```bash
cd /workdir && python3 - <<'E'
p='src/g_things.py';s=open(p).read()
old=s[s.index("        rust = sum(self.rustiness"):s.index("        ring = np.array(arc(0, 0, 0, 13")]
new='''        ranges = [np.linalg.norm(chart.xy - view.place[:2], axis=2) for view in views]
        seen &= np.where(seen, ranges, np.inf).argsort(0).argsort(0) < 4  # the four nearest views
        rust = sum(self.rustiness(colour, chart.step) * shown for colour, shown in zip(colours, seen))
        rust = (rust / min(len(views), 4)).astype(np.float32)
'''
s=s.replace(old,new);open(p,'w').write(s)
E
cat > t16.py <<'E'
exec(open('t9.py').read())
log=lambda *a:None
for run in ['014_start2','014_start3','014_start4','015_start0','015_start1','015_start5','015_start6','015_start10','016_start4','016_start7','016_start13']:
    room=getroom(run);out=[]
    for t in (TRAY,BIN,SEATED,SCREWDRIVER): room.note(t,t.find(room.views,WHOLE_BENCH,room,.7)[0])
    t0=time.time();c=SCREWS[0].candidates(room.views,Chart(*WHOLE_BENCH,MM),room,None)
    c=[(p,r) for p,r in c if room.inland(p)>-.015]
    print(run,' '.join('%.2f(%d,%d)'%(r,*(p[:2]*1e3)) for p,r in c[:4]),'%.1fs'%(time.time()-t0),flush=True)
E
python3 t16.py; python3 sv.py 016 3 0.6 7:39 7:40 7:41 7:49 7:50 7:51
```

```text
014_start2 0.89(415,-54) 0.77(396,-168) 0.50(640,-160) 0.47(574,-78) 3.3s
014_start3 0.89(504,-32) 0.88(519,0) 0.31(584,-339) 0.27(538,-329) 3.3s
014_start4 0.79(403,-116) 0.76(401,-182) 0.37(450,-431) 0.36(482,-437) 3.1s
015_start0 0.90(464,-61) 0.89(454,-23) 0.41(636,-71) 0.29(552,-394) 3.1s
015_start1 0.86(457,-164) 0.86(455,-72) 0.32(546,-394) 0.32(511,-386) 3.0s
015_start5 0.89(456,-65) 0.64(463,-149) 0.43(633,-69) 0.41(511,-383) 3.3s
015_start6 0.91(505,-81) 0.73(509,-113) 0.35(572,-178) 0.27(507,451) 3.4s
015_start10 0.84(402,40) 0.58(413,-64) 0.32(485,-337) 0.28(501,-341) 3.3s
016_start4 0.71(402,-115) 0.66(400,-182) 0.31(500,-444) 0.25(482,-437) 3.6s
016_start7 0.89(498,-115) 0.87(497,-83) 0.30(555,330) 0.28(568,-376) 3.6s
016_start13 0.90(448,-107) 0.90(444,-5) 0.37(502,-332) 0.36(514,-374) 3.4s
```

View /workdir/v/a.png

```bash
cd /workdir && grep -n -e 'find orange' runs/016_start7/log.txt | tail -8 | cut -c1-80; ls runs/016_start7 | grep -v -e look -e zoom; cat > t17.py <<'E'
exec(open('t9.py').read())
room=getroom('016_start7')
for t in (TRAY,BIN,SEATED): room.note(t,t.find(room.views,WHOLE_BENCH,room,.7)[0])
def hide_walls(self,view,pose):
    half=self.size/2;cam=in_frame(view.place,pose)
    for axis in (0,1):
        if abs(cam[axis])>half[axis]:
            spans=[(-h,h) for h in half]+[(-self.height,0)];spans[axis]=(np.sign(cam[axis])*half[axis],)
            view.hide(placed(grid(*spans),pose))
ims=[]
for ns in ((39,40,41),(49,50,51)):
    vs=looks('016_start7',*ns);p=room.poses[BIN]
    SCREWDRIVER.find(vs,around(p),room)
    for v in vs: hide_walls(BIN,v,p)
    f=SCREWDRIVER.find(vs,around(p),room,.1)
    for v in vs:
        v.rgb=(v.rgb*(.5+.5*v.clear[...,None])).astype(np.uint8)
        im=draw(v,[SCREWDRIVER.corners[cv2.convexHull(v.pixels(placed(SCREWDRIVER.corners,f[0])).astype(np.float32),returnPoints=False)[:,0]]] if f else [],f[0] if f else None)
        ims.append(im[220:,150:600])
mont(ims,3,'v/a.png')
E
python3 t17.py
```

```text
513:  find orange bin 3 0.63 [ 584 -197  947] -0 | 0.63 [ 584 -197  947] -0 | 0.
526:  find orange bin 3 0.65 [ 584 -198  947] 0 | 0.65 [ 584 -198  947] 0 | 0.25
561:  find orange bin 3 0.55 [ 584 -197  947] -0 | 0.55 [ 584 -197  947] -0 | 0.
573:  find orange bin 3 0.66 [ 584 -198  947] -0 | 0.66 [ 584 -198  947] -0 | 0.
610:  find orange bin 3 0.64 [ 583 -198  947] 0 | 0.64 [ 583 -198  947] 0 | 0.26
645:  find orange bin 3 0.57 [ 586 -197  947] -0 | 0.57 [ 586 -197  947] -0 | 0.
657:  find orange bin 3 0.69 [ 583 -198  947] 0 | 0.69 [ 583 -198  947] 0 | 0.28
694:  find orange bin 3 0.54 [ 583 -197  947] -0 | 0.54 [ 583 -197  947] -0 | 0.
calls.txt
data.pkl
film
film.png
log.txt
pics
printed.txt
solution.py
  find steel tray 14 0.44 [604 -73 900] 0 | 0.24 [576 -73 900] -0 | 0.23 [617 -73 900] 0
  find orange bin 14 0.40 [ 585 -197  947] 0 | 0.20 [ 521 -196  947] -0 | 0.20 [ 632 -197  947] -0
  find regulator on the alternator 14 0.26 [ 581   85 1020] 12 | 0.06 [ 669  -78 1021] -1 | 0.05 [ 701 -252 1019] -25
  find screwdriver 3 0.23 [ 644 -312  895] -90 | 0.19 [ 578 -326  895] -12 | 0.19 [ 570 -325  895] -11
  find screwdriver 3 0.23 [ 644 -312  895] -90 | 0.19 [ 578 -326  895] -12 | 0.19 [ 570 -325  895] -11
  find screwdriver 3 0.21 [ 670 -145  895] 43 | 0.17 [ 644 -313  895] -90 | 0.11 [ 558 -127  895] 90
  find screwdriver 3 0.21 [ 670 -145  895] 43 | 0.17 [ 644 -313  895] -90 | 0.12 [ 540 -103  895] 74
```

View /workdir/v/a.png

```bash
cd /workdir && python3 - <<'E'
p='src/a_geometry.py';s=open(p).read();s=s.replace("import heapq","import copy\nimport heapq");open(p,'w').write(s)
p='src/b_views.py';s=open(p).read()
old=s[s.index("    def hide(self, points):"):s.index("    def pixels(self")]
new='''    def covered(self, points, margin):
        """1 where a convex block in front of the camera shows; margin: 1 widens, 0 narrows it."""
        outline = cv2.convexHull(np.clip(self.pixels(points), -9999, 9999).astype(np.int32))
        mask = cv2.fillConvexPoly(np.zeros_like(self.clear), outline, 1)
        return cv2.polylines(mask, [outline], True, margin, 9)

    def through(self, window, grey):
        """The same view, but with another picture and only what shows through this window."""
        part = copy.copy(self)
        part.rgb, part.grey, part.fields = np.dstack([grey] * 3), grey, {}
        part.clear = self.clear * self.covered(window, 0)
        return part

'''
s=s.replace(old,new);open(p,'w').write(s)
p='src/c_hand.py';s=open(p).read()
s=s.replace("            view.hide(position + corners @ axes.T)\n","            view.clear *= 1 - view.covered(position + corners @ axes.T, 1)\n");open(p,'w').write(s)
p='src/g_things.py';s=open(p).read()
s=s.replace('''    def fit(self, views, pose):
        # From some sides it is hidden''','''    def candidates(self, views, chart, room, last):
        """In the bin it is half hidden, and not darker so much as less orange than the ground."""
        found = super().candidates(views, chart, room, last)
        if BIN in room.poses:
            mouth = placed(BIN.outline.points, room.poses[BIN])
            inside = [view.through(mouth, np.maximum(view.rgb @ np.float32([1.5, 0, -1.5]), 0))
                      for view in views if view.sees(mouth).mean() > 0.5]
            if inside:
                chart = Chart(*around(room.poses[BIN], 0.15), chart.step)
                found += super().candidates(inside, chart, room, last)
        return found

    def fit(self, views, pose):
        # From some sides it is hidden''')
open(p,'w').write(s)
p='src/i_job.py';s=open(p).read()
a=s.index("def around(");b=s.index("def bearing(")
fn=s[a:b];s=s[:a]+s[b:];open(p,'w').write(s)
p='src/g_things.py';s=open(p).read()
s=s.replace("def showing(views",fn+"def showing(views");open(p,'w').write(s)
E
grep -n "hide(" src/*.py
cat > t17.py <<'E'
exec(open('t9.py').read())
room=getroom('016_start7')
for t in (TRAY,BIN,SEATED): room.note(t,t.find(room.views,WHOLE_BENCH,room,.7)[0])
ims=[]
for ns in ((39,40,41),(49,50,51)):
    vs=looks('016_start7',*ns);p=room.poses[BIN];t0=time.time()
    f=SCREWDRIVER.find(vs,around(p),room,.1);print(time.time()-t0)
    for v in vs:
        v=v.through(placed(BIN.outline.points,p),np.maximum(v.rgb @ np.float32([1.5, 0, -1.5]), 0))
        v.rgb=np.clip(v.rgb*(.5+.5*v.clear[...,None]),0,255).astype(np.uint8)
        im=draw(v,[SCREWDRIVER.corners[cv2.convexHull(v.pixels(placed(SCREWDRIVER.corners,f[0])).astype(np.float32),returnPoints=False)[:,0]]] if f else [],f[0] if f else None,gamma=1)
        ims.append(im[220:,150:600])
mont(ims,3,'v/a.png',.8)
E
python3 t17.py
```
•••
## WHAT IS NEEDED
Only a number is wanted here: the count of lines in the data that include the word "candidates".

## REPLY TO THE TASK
4